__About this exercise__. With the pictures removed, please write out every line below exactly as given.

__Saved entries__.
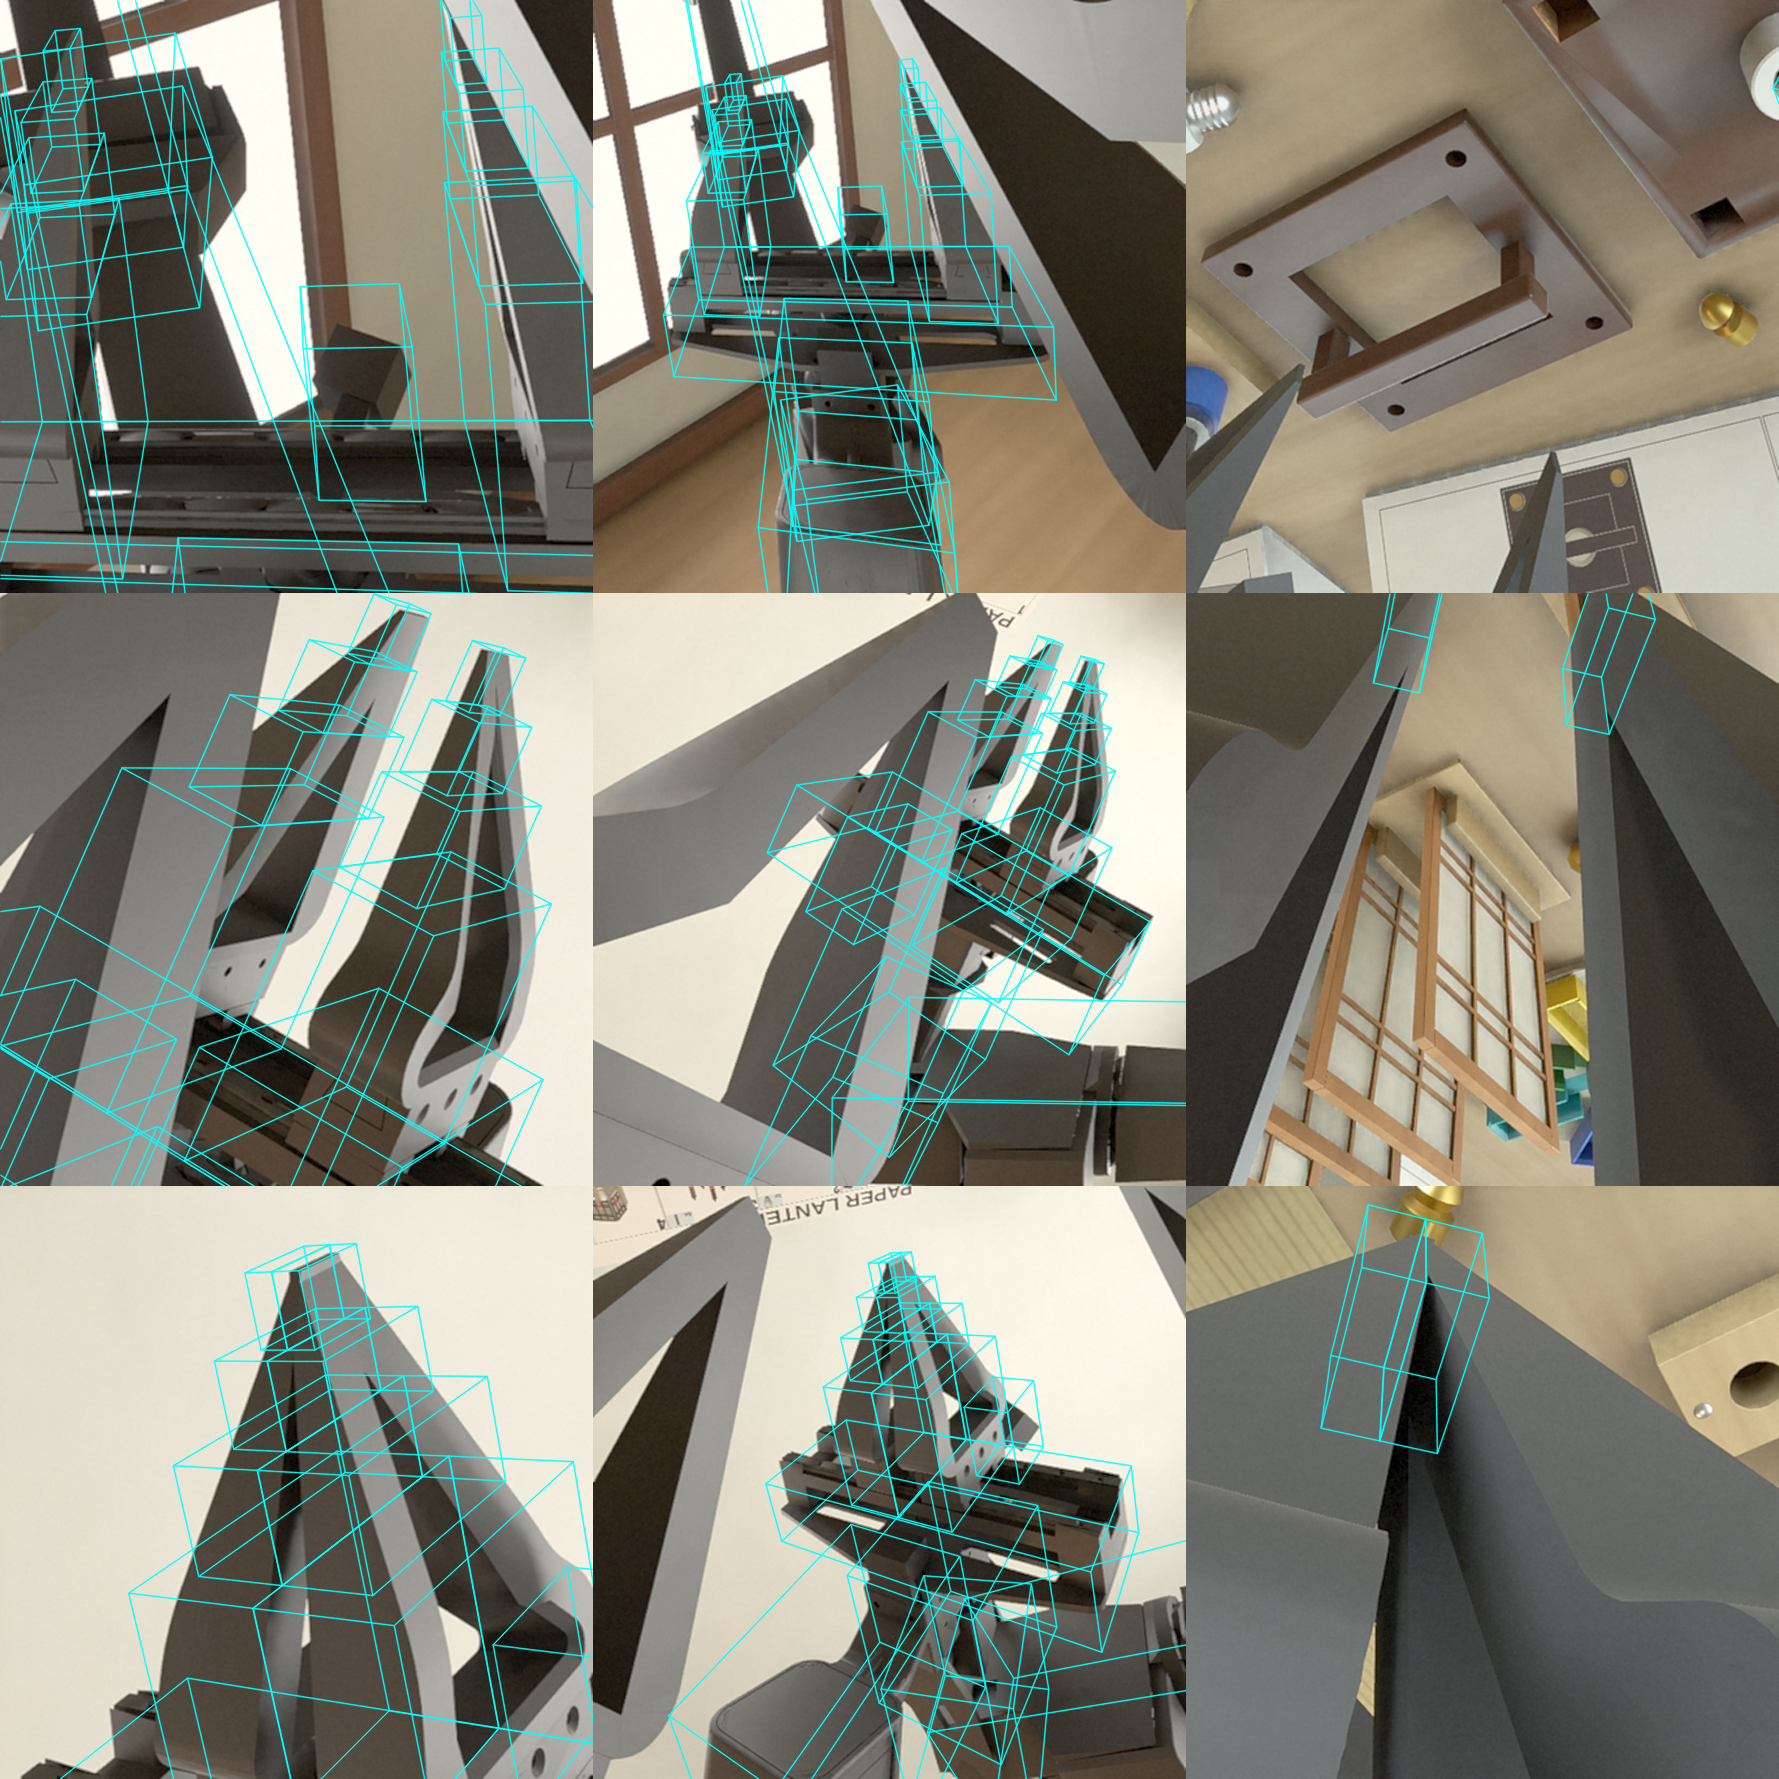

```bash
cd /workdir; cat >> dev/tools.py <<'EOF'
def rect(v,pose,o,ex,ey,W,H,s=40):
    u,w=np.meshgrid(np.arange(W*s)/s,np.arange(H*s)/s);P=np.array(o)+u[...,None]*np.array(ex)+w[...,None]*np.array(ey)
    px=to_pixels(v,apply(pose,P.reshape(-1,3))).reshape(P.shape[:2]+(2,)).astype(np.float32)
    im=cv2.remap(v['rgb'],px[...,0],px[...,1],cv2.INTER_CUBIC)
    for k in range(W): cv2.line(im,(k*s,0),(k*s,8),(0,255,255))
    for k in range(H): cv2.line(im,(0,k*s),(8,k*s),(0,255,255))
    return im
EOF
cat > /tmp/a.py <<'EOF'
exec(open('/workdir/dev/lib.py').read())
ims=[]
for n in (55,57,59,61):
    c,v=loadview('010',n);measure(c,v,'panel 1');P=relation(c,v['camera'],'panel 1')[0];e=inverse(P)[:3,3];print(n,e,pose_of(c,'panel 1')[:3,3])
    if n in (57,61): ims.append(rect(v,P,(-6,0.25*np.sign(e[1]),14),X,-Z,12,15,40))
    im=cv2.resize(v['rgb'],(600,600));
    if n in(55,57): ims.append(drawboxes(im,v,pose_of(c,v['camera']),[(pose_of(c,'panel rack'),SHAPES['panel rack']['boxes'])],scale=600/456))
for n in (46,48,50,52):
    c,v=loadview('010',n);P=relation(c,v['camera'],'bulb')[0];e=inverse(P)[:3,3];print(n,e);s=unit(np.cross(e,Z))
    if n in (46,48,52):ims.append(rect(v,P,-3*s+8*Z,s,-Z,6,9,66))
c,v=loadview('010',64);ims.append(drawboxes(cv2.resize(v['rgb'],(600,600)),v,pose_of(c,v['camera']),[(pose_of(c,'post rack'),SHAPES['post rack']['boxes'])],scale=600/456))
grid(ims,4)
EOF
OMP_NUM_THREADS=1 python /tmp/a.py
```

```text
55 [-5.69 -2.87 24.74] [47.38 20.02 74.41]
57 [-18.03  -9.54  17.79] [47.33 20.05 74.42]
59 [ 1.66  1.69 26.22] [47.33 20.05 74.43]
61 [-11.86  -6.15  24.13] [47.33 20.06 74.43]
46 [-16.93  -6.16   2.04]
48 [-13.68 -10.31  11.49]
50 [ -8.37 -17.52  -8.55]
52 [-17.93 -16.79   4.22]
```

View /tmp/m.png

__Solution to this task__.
```bash
cd /workdir; cat >> dev/tools.py <<'EOF'
def rect(v,pose,o,ex,ey,W,H,s=40):
    u,w=np.meshgrid(np.arange(W*s)/s,np.arange(H*s)/s);P=np.array(o)+u[...,None]*np.array(ex)+w[...,None]*np.array(ey)
    px=to_pixels(v,apply(pose,P.reshape(-1,3))).reshape(P.shape[:2]+(2,)).astype(np.float32)
    im=cv2.remap(v['rgb'],px[...,0],px[...,1],cv2.INTER_CUBIC)
    for k in range(W): cv2.line(im,(k*s,0),(k*s,8),(0,255,255))
    for k in range(H): cv2.line(im,(0,k*s),(8,k*s),(0,255,255))
    return im
EOF
cat > /tmp/a.py <<'EOF'
exec(open('/workdir/dev/lib.py').read())
ims=[]
for n in (55,57,59,61):
    c,v=loadview('010',n);measure(c,v,'panel 1');P=relation(c,v['camera'],'panel 1')[0];e=inverse(P)[:3,3];print(n,e,pose_of(c,'panel 1')[:3,3])
    if n in (57,61): ims.append(rect(v,P,(-6,0.25*np.sign(e[1]),14),X,-Z,12,15,40))
    im=cv2.resize(v['rgb'],(600,600));
    if n in(55,57): ims.append(drawboxes(im,v,pose_of(c,v['camera']),[(pose_of(c,'panel rack'),SHAPES['panel rack']['boxes'])],scale=600/456))
for n in (46,48,50,52):
    c,v=loadview('010',n);P=relation(c,v['camera'],'bulb')[0];e=inverse(P)[:3,3];print(n,e);s=unit(np.cross(e,Z))
    if n in (46,48,52):ims.append(rect(v,P,-3*s+8*Z,s,-Z,6,9,66))
c,v=loadview('010',64);ims.append(drawboxes(cv2.resize(v['rgb'],(600,600)),v,pose_of(c,v['camera']),[(pose_of(c,'post rack'),SHAPES['post rack']['boxes'])],scale=600/456))
grid(ims,4)
EOF
OMP_NUM_THREADS=1 python /tmp/a.py
```

```text
55 [-5.69 -2.87 24.74] [47.38 20.02 74.41]
57 [-18.03  -9.54  17.79] [47.33 20.05 74.42]
59 [ 1.66  1.69 26.22] [47.33 20.05 74.43]
61 [-11.86  -6.15  24.13] [47.33 20.06 74.43]
46 [-16.93  -6.16   2.04]
48 [-13.68 -10.31  11.49]
50 [ -8.37 -17.52  -8.55]
52 [-17.93 -16.79   4.22]
```

View /tmp/m.png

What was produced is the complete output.